Controlled high-density interface engineering of Fe3O4-FeS nanoarray for efficient hydrogen evolution

Abstract

The rational design of double active sites system is vital for constructing high-efficiency iron sulfides electrocatalysts towards hydrogen evolution reaction (HER) in alkaline media. However, it remains a challenge to controllably create the high-density interface of double sites for optimal synergistic effect. Herein, we reported a simple chemical oxidation-induced surface reconfiguration strategy to obtain the interface-rich Fe3O4-FeS nanoarray supported on iron foam (Fe3O4-FeS/IF) using FeS nanosheets as precursors. The abundant Fe3O4-FeS interfaces could improve the dispersion of active sites and facilitate the electron transfer, leading to enhanced hydrogen evolution efficiency. And meanwhile, by altering the oxidation temperature, the content of S and O could be effectively controlled, further achieving the ratio optimization of Fe3O4 to FeS. Synchrotron-based X-ray absorption near-edge structure, X-ray photoelectron spectroscopy and ultraviolet photoemission spectroscopy consistently confirm the changes of electronic structure and d-band center of Fe3O4-FeS after chemical oxidation.
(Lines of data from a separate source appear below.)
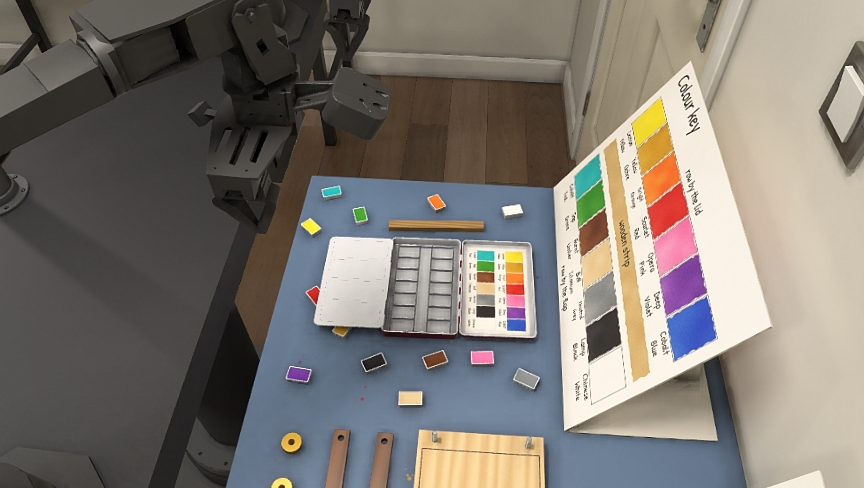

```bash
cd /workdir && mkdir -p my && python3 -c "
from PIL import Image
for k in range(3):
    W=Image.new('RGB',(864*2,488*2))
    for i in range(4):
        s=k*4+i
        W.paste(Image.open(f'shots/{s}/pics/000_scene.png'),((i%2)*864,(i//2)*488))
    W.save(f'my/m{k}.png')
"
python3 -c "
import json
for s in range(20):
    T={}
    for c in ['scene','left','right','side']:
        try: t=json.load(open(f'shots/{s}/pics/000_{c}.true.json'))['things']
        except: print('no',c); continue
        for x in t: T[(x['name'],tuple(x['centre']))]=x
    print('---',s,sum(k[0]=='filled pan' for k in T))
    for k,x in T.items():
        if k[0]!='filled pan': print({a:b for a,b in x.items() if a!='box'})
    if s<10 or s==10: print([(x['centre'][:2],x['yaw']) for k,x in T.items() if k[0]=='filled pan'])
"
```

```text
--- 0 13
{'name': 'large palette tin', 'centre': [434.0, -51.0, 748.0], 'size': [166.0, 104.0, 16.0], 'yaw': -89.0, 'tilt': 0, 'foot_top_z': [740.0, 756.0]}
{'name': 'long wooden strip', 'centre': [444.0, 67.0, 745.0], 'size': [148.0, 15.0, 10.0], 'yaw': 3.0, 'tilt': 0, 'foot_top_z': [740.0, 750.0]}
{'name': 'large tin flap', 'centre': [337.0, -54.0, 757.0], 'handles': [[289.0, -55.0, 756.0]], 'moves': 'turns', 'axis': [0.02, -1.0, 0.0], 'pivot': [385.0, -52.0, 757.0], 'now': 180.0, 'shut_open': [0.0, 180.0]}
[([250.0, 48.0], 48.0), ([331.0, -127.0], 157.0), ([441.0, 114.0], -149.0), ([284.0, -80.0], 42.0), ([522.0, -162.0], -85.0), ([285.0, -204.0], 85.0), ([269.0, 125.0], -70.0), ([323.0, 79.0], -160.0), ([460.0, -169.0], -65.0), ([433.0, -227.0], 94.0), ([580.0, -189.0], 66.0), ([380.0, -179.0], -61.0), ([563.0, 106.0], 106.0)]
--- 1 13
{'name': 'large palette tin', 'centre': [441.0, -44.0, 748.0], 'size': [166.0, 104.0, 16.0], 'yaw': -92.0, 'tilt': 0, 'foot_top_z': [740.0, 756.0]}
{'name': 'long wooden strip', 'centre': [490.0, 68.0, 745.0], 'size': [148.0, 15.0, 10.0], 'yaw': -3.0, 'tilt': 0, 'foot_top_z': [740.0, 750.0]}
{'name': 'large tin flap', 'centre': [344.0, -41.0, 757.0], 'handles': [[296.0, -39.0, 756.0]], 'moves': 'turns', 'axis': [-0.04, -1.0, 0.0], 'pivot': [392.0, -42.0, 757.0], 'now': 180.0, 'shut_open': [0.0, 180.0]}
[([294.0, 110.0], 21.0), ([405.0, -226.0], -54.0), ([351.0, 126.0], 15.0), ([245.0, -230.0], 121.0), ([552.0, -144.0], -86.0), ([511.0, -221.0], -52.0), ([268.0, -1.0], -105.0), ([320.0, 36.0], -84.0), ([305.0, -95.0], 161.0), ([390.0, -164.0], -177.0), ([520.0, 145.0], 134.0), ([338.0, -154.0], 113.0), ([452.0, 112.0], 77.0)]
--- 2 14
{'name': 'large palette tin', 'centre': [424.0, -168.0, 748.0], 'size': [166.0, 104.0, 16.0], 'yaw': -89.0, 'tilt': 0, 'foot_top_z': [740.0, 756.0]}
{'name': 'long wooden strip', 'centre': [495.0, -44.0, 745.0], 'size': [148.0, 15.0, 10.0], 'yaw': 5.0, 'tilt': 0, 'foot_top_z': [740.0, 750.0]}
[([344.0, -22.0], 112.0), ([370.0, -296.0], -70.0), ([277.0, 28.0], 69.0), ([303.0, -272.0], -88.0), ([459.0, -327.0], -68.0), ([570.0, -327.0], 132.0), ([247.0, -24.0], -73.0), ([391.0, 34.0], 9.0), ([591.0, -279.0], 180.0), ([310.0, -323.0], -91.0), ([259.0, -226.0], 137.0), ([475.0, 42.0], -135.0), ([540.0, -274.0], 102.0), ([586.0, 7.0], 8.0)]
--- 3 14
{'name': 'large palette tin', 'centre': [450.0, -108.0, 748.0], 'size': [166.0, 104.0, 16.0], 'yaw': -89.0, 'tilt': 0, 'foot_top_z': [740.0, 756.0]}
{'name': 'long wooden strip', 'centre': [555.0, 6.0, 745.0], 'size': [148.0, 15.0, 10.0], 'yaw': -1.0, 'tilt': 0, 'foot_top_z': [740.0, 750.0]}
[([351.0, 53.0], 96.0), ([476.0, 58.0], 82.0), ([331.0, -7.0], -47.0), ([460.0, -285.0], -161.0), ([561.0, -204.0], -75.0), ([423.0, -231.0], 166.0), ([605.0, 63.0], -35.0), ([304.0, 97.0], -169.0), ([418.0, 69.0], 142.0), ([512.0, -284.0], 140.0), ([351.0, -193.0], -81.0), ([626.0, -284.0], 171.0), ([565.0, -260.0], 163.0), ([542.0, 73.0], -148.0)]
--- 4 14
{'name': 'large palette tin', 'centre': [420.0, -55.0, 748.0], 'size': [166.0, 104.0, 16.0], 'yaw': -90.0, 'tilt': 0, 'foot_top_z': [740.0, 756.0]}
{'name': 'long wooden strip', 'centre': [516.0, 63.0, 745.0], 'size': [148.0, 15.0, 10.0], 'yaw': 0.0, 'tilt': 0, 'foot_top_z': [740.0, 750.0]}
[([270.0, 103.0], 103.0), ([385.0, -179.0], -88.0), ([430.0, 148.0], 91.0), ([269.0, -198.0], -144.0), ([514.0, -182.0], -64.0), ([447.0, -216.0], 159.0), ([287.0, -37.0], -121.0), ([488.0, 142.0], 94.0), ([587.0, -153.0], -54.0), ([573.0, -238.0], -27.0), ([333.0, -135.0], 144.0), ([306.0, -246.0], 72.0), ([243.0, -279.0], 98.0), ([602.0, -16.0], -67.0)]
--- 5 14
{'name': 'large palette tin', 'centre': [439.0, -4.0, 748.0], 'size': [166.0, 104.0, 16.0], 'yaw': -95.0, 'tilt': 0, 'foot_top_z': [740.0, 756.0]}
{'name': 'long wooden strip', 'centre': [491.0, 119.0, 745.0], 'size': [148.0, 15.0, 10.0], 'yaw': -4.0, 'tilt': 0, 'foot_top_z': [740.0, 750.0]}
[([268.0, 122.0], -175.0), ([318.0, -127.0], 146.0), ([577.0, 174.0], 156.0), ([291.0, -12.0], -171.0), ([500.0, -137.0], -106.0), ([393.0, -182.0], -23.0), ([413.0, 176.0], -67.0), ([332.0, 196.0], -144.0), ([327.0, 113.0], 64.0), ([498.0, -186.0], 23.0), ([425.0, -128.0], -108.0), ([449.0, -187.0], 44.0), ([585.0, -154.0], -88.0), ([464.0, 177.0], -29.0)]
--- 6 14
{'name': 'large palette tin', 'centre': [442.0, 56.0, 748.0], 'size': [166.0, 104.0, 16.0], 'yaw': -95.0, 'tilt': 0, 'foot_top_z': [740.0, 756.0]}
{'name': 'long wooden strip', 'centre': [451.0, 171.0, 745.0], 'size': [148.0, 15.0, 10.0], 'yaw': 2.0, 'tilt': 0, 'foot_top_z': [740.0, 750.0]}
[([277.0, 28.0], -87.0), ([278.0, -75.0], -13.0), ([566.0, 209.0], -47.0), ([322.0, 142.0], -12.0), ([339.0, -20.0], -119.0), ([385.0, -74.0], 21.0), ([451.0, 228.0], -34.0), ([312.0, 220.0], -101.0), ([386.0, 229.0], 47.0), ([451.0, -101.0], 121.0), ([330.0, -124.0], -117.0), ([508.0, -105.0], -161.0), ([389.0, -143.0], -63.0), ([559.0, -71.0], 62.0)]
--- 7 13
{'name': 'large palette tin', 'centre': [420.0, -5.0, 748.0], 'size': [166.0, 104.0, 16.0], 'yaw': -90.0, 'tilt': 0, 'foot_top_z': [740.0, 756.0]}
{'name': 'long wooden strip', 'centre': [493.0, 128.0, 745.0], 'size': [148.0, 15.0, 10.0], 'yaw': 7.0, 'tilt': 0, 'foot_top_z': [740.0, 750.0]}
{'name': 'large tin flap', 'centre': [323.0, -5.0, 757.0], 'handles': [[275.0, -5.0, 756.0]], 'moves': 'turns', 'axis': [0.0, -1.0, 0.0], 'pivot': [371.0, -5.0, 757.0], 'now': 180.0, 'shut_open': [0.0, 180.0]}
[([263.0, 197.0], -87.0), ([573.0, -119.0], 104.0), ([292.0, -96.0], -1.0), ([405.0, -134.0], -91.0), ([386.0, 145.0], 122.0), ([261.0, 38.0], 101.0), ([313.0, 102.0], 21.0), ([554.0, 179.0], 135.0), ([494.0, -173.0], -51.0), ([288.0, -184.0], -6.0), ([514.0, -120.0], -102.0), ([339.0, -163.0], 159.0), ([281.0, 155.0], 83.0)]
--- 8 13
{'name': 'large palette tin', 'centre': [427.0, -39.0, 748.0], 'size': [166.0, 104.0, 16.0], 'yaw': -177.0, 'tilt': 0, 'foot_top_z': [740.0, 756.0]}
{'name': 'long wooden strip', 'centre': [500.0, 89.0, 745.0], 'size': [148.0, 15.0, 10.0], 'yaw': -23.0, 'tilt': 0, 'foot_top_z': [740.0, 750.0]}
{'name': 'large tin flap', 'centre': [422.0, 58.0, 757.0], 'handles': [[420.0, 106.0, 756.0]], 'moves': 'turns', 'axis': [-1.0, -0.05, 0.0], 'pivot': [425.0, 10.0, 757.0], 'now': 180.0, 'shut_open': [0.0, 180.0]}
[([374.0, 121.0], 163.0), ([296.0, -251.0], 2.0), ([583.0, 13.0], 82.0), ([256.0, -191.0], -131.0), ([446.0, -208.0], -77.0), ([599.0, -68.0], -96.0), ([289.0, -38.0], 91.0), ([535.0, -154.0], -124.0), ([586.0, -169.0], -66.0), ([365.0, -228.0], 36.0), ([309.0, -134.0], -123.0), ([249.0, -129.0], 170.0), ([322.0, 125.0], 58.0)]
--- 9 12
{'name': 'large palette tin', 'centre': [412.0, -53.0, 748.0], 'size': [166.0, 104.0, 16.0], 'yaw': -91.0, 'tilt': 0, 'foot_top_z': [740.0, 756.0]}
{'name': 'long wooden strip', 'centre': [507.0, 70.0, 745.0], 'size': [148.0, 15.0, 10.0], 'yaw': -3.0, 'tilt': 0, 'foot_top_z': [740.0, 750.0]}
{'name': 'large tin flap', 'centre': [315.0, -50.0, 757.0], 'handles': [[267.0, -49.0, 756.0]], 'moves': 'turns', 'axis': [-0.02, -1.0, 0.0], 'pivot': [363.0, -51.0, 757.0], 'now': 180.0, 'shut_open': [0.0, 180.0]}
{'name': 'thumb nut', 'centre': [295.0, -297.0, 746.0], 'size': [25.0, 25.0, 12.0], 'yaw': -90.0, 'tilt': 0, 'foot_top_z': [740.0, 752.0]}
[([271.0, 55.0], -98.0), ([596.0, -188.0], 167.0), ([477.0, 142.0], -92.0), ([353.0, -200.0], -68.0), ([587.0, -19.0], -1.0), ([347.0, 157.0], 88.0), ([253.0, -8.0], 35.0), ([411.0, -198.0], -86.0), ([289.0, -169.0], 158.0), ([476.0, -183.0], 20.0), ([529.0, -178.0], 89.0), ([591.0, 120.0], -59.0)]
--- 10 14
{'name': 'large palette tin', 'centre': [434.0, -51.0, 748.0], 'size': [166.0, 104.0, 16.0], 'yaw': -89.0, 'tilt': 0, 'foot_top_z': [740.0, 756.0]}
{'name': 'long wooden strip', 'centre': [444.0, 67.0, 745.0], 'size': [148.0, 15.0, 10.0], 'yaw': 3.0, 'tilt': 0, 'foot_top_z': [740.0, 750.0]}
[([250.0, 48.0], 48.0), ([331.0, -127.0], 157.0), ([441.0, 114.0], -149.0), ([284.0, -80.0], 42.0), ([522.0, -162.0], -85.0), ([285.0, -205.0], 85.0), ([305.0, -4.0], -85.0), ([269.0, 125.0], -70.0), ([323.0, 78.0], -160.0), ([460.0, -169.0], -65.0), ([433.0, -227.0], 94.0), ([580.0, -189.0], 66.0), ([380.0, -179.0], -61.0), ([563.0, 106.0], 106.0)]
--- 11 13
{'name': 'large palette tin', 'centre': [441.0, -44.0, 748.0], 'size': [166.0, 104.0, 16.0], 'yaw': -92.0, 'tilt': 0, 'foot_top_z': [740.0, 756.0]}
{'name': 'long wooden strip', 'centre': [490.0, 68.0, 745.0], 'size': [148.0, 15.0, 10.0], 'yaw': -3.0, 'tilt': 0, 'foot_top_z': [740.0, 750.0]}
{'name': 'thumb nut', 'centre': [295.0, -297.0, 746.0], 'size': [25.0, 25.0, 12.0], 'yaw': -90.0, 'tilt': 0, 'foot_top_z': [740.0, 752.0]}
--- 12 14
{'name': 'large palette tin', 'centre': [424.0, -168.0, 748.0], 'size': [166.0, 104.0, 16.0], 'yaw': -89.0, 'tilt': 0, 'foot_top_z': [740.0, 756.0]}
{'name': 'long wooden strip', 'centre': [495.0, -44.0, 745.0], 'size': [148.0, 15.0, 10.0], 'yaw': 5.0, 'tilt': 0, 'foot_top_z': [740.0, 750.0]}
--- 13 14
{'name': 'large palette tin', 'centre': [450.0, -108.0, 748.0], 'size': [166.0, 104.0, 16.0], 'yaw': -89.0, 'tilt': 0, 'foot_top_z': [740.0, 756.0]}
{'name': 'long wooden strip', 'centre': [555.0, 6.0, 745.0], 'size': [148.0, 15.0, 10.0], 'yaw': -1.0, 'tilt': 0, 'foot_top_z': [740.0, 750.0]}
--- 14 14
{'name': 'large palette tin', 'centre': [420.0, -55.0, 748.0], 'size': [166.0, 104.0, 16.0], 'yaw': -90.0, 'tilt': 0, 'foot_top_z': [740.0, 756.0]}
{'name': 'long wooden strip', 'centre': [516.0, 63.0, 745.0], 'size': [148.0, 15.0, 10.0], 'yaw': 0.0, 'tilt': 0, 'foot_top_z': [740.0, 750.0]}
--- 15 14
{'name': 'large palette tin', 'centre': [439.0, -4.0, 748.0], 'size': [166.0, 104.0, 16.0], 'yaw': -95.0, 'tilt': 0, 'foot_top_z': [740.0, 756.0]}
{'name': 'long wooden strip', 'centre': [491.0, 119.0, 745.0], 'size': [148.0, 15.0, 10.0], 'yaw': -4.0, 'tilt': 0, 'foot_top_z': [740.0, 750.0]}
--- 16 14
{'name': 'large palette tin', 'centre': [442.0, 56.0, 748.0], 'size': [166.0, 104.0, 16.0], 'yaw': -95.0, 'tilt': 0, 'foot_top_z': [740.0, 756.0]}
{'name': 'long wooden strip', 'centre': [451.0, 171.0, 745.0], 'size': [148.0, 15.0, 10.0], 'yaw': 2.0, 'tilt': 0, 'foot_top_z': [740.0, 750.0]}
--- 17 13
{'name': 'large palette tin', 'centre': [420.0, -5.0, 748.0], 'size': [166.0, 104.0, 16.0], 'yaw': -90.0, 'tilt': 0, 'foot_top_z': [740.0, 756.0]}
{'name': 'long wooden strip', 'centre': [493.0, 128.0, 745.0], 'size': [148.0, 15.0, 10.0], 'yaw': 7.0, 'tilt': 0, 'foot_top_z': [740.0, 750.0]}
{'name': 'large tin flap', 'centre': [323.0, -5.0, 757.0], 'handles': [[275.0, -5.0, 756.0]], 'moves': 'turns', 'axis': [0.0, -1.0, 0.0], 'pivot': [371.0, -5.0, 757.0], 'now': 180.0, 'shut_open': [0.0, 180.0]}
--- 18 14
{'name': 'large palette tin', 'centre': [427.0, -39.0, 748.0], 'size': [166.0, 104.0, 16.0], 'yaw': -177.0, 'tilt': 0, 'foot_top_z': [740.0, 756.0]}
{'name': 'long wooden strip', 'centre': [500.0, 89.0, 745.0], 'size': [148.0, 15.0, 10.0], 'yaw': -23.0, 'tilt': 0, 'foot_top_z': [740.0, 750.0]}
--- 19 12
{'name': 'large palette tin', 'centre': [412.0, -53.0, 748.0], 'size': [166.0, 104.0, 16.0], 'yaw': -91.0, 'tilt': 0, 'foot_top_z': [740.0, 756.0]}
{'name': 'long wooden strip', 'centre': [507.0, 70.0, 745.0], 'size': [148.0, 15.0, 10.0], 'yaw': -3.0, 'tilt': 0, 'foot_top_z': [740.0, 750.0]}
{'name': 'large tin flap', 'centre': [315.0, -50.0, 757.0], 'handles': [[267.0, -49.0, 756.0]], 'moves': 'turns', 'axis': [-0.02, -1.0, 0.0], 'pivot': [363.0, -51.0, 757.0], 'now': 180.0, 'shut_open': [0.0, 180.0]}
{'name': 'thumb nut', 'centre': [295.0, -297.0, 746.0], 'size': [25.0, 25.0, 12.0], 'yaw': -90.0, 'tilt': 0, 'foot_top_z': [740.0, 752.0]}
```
Consequently, Fe3O4-FeS/IF exhibits excellent alkaline HER activity with a low overpotential of 120.8 mV to reach 20 mA cm−2, and remains stable ranging from 10, 20 to 50 mA cm−2 for each 20 h, respectively. Therefore, the facile and controllable chemical oxidation may be an effective strategy for designing high-density interfaces of transition metal-based sulfides towards alkaline HER.